The conferees (other than members of the Standing Committee) understood their roles as advisors and commentators whose expertise and collective deliberations would usefully inform the further work of the Standing committee. Although the conference took no votes, the Committee Chairman urged all participants to explore possible “common grounds" of agreement, to assist the Committee in its later development of consensus recommendations for transmittal to the ABA House of Delegates and to the Congress.

We emphasize that no formal positions were adopted by the Conference, and no participant was lending his or her name, or the name of his or her organization, to any recommendation or set of recommendations. The Committee takes full responsibility for the recommendations and this Report.

Public Debate About the FEC

A number of press reports, "public interest" and other studies have in recent years portrayed a Commission crippled by inadequate enforcement authority and funding, and subjugated by a congress whose Members are such an important part of the regulated community. Numerous proposals have been made for a reinvigorated Commission, more "independent" from Congress, with more enforcement authority and with funds sufficient to meet its assignments.

The Committee has concluded that while frustration with the FEC in some quarters is keen and many of the grounds for it are well-reasoned, the explanations for these difficulties are more complex than commonly supposed. There are also competing views about performance; on the one side, the belief that the Commission has acted with insufficient vigor against the most important violations; on the other, the view that in the relatively short period of the Commission's history, it has administered these laws with steadily improved effectiveness and taken steps to streamline its procedures, strengthen its priorities and stiffen its penalties.

All of these views have some merit. The Committee concludes on the basis of the information received at this conference and the other information it has independently reviewed that the Commission has had difficulty meeting public and media expectations of performance but that an analysis centered only on the quality of its administrative performance misses some of the important reasons for more commonly voiced criticisms.

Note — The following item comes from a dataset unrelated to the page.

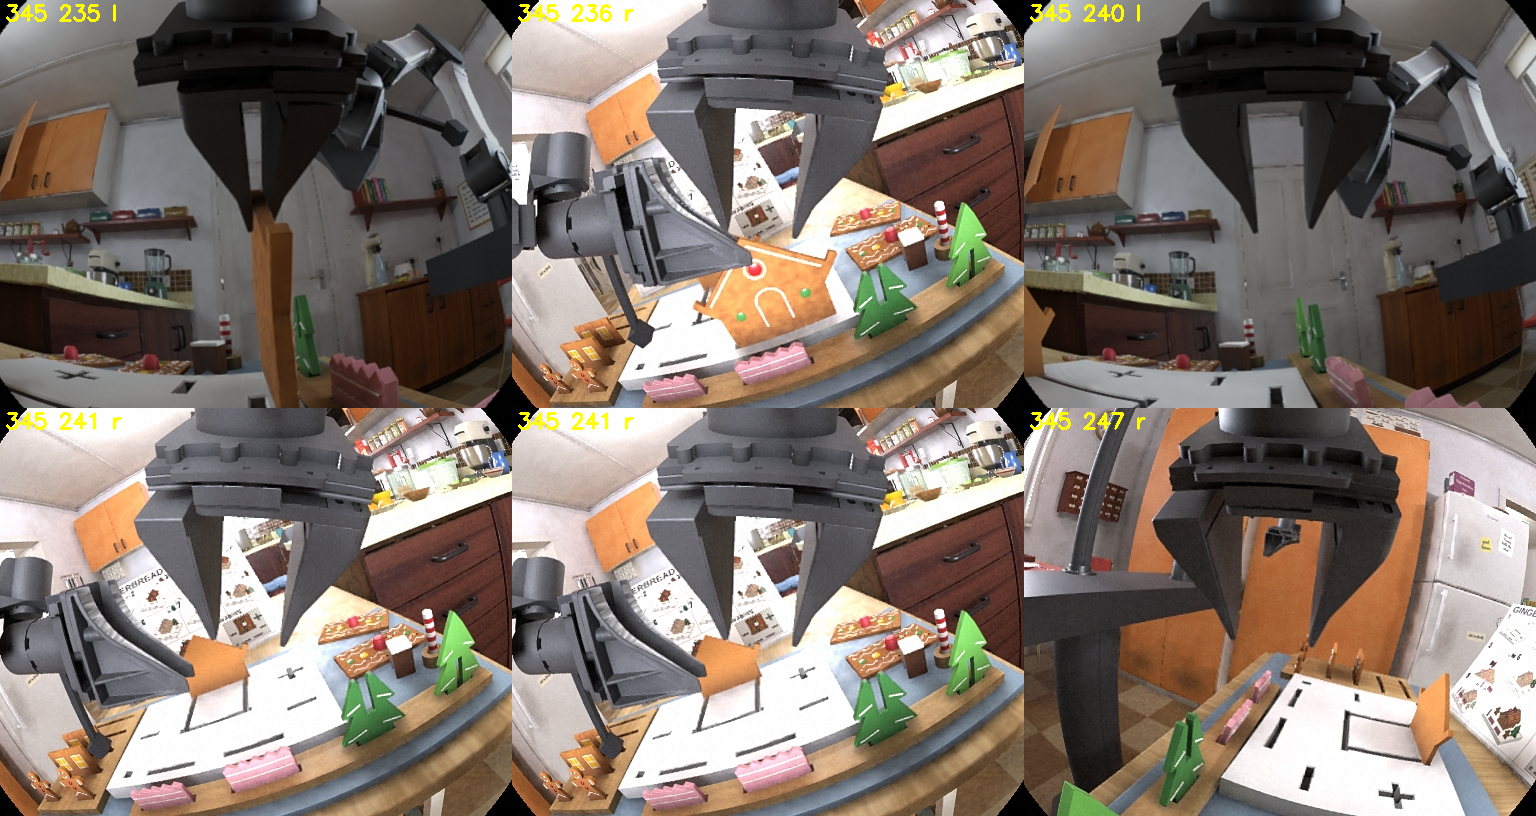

One such reason is the inescapably political character of the Commission's mission. In some sense, because it operates in a highly partisan environment and decides issues with potential for wide partisan impact, the FEC is a subject for partisan dispute. Democrats will quarrel with decisions that seem to favor Republicans, and Republicans will be equally unhappy with any decision helpful to Democrats or adverse to Republicans. “Public interest” groups and observers concerned with the influence of money in the political process -- and particularly persons generally unenthusiastic about partisanship -- will believe that all decisions somehow, in some way, benefit both parties against “outsiders.” At the same time, parties and candidates regulated by the Commission sometimes view the Commission as overly sensitive to the press and “reform” groups. Such clashing views reflect the truth that no one party or no one interest will be happy all the time with the FEC.

Understandable as is the constant chorus of criticisms of the Commission, the Committee notes emphatically three achievements by the Commission which, we believe, few if anyone would deny: First, despite all its constraints, the Commission has acted to penalize such significant committees as those of Ronald Reagan, George Bush and Walter Mondale. Second, the Commission has established priorities and toughened its penalties. Third, despite its limited resources, the Commission has steadily expanded its educational program and is ably carrying out such new responsibilities as intensively aiding implementation of the National Voter Registration Act of 1993. That our Committee recommends such changes does not diminish our recognition of the Commission's strengths. Rather, we are convinced that the Commission's unique responsibility, the very reason making it so difficult for the Commission's performance to draw more praise, is also the very reason why ways must be found to enab1e it to perform better.

Common Ground

Throughout the conference the participants attempted to locate some “common ground” for reform of the Commission. Two suggestions made at the Conference have helped in particular to guide the Committee's deliberations. Elizabeth Hedlund of the Center for Responsive Politics cited in her presentation the Reports of this Committee in 1975 and 1992 which stressed the importance to FEC performance of independence, enforcement authority, and adequate budget. The structure of the Conference and the committee's own deliberation focused on these areas of concern.

The Committee is also mindful of the core conflict so central to the debate over the FEC which was identified in the course of the Conference by Professor Frank Sorauf of the University of Minnesota: a conflict between on the one hand concern for First Amendment rights of speech and association, and on the other, concern with sustaining the vitality, openness and responsiveness of representative government.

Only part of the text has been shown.